Thursday, July 14, 2011

a Fast and furious update from PJmedia.

PJM’s Bob Owens has long speculated that the primary reason for Operation Fast and Furious was to perpetuate the lie that 90 percent of illegal firearms in Mexico were from the United States.
Owens’ assertion was buoyed on Wednesday by internal ATF emails obtained by Townhall.com. One email reads:
Can you see if these guns were all purchased from the same FfL and at one time. We are looking at anecdotal cases to support a demand letter on long gun multiple sales. Thanks Mark R. Chait Assistant Director Field Operations.
This would seem to be a “smoking gun” for Owens’ assertion that this operation was never about crime and always about an “under the table” effort to institute the gun control Obama knew he could never push through Congress.
Additionally, Obama has just issued an executive order which requires gun dealers in Texas, New Mexico, Arizona, and California to report multiple long gun (rifle or shotgun) purchases to the Bureau of Alcohol, Tobacco, Firearms and Explosives (ATF) in order to combat illegal firearms trafficking along the Mexican border.
The National Rifle Association’s Institute for Legislative Action fired back at President Obama’s order. Chris Cox, executive director of the NRA-ILA, said they will be filing a lawsuit against the new order the first time ATF tries to enforce it. He noted that criminals generally don’t fill out forms:
$40 billion transnational criminal enterprises don’t fill out paperwork and are not deterred by paperwork violations. This is a blatant effort by the Obama administration and ATF to divert focus of Congress and the general public from their gross incompetence in the Fast and Furious scandal. This scheme will unjustly burden law-abiding retailers in border states. It will not affect drug cartels and it won’t prevent violence along our borders. ATF and the administration lack the statutory authority to do this and the NRA will file suit as soon as ATF sends the first demand letters.

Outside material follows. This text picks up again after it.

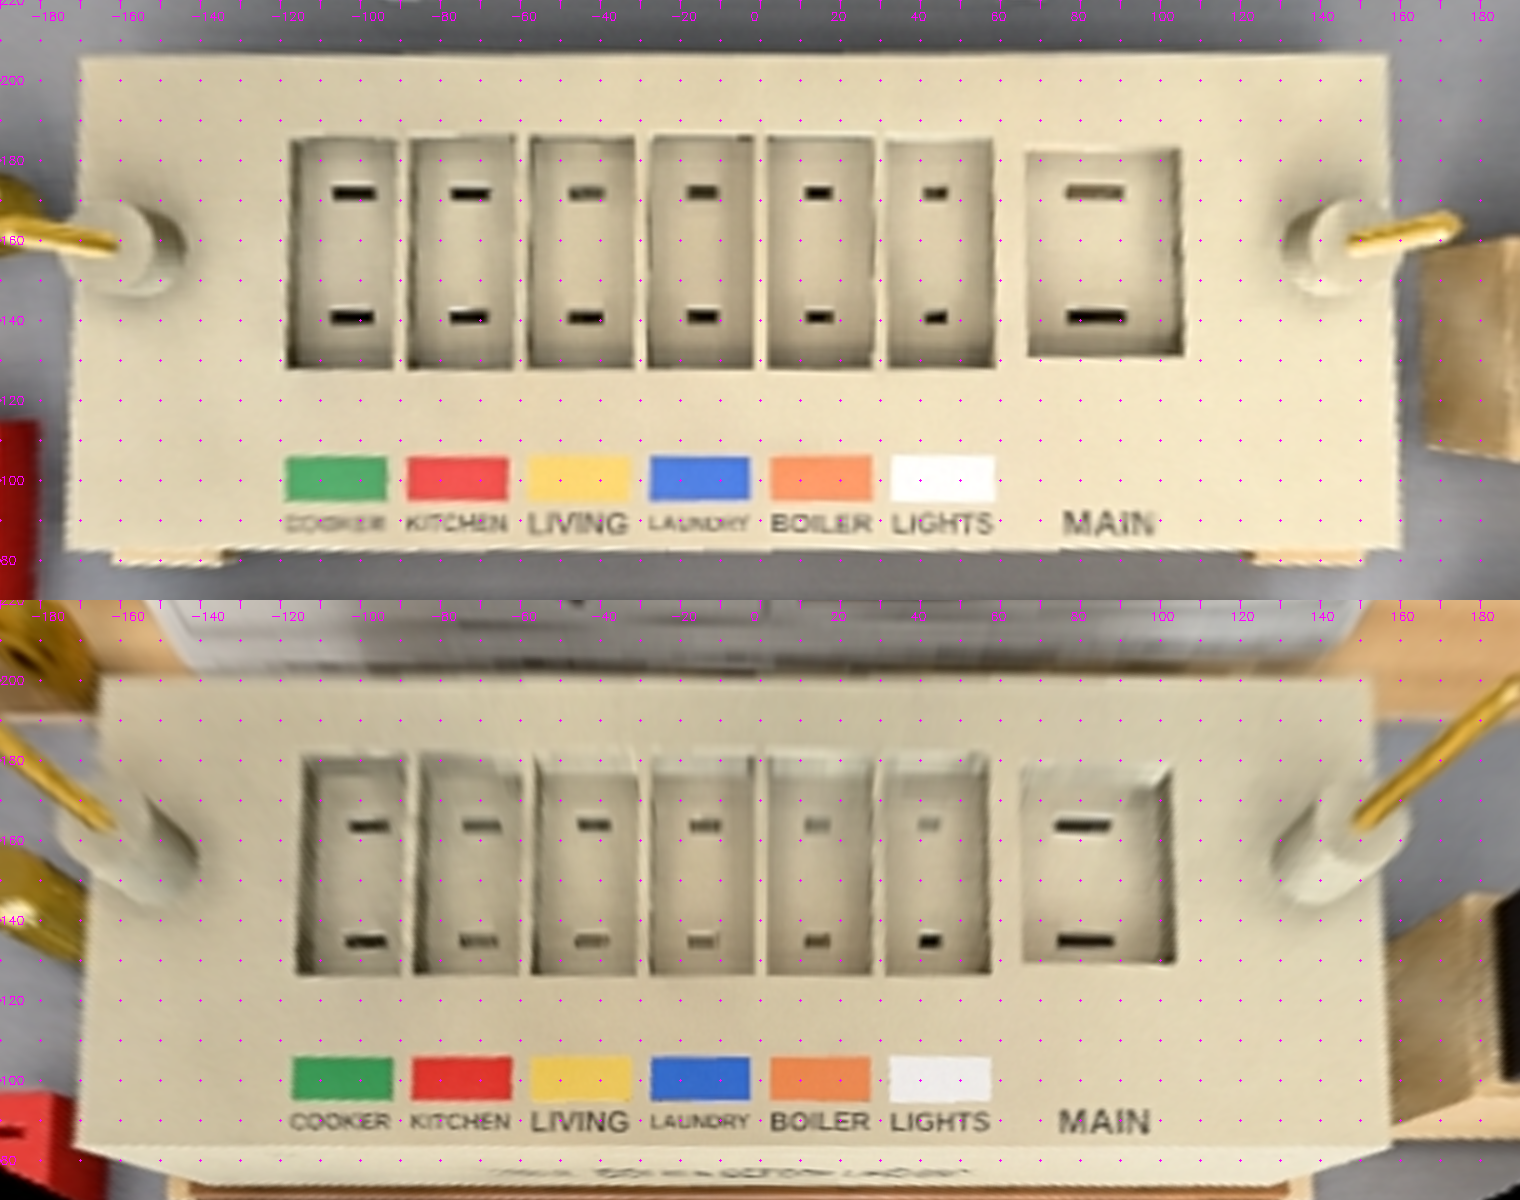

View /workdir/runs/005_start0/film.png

Obama’s order is awash in hypocrisy per the details of the Gunwalker scandal. It was the ATF which ordered gun dealers to make multiple sales of military-style and .50 caliber sniper rifles to known and suspected straw purchasers in the Operation Fast and Furious debacle, in which more than 2,500 weapons were allowed to walk across the border by the ATF. The dealers were already reporting multiple long gun sales and the ATF told them to make the sales anyway.

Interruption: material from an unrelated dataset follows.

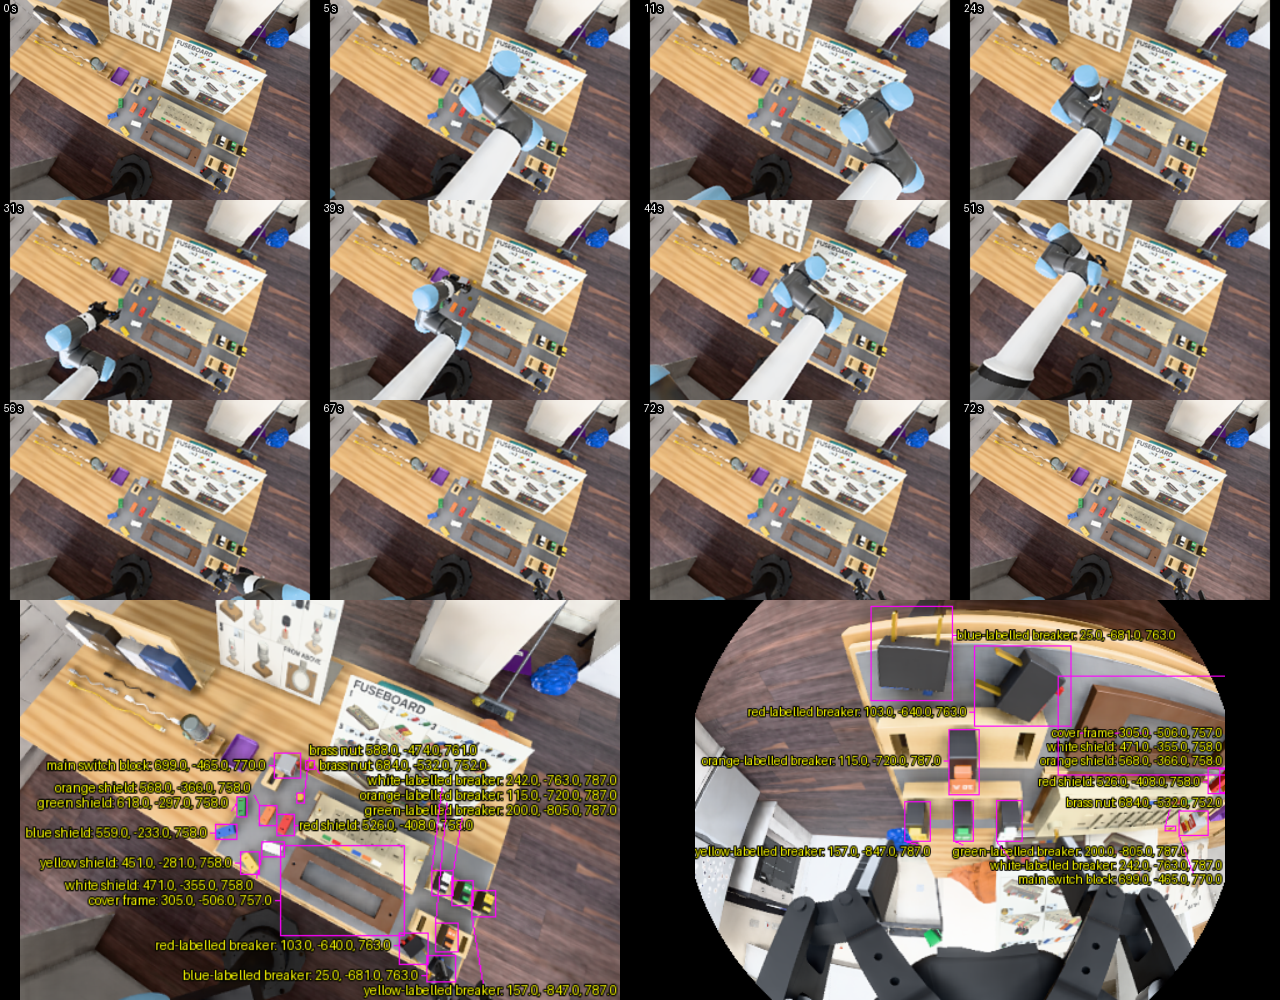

Rep. Darrell Issa (R-CA), chairman of the House Committee on Oversight and Government Reform who has been investigating the mess form the beginning, said the executive order was about politics:
This political maneuver seems designed to protect the careers of political appointees at the Justice Department and not public safety. It’s disconcerting that Justice Department officials who may have known about or tried to cover-up gunwalking in Operation Fast and Furious are continuing attempts to distract attention from clear wrongdoing. In Operation Fast and Furious, gun dealers didn’t need this regulation as they voluntarily provided ATF agents with information about suspected straw purchasers. In return for this voluntary cooperation, the Justice Department betrayed them by offering false assurances that they would closely monitor sales of weapons that dealers otherwise did not want to make.
Sen. Charles Grassley, (R-IA), ranking member on the Senate Judiciary Committee, was equally outraged by the executive order:
We’ve learned from our investigation of Fast and Furious that reporting multiple long gun sales would do nothing to stop the flow of firearms to known straw purchasers because many Federal Firearms Dealers are already voluntarily reporting suspicious transactions. In fact, in just the documents we’ve obtained, we are aware of 150 multiple long gun sales associated with the ATF’s Fast and Furious case, and despite the fact that nearly all of these sales were reported in real time by cooperating gun dealers, the ATF watched the guns be transported from known straw purchasers to third parties and then let the guns walk away, often across the border. This makes it pretty clear that the problem isn’t lack of burdensome reporting requirements. The administration’s continued overreach with regulations continues, and is a distraction from its reckless policy to allow guns to walk into Mexico.
Two U.S. law enforcement agents are dead because of this operation, and a reported 150 Mexican citizens are as well. Additionally, the guns are now showing up in U.S. crimes.